In 1990, Bert Potter was convicted of drug charges and sentenced to three and a half years in jail. This eventually led to the sexual abuse charges. In 1991, Centrepoint was subject to a police dawn raid, where six men and two women were arrested on indecent assault and rape between the years of 1978 and 1984. Bert himself was sentenced to a further seven and a half years in prison in 1992, one of his victims being as young as three and half years old. In 2012 Potter died at the age of 86. Potter’s son John spoke at his funeral and said “By committing himself to a radical ideology promoting the sexual liberation of children, Bert got it badly wrong and people were damaged as a result. Sadly he never accepted his social experiment and failed in this respect and he believed in the end that he’d done no harm.”
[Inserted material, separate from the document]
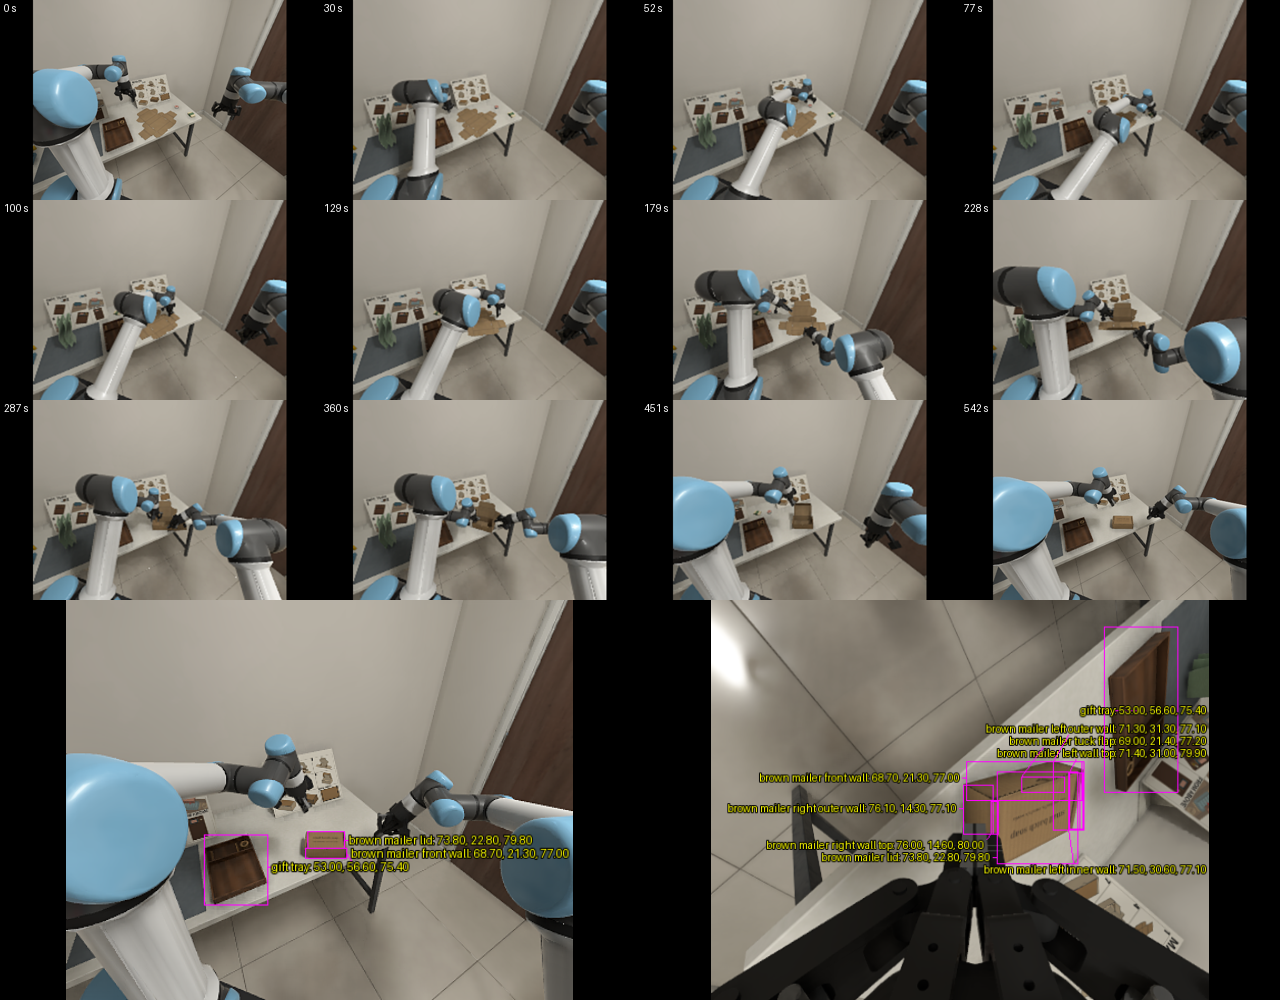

For some ex-Centrepoint members, their time in the commune is one they’d like to forget, being unable to accept it as part of their story. For others like Victor and Miriam, it’s able to be talked about freely, with the understanding that it is a part of who they are and they can’t deny that. But it does bring up complex emotions and memories, and perhaps a fear of scrutiny from the outside world who don’t know what it was like to be a part of Centrepoint. “To share my experience with others will always be measured against what I think would be their judgements. Judgements of living in a place which seemingly sanctioned sexual abuse of children, which used psychedellic drugs, which encouraged polyamory and which was a cult with a charismatic figure,” said Victor. I asked Victor and Miriam how Centrepoint affected their lives. “I would never have met Miriam if I hadn’t been at Centrepoint,” Victor said. Miriam gave birth to her son in Centrepoint, and it is a place which does hold significant and special memories amidst the painful memories. Victor also spoke about the personal development that came from this integral life experience. “I think I’ve gained a certain resilience, openness, courage, self-acceptance, and attitude to life which I’m not sure I would have otherwise achieved through conventional living.” The desire to go outside of what is traditional and widely accepted is risky and won’t always be a smooth journey. Especially if something that had progressive ideals turned out to be much more sinister than initially intentioned. But the way Miriam and Victor spoke about their experience showed the complexity of what it was like to be part of a cult, one which is marred by the likes of sexual abuse, neglect and drug use.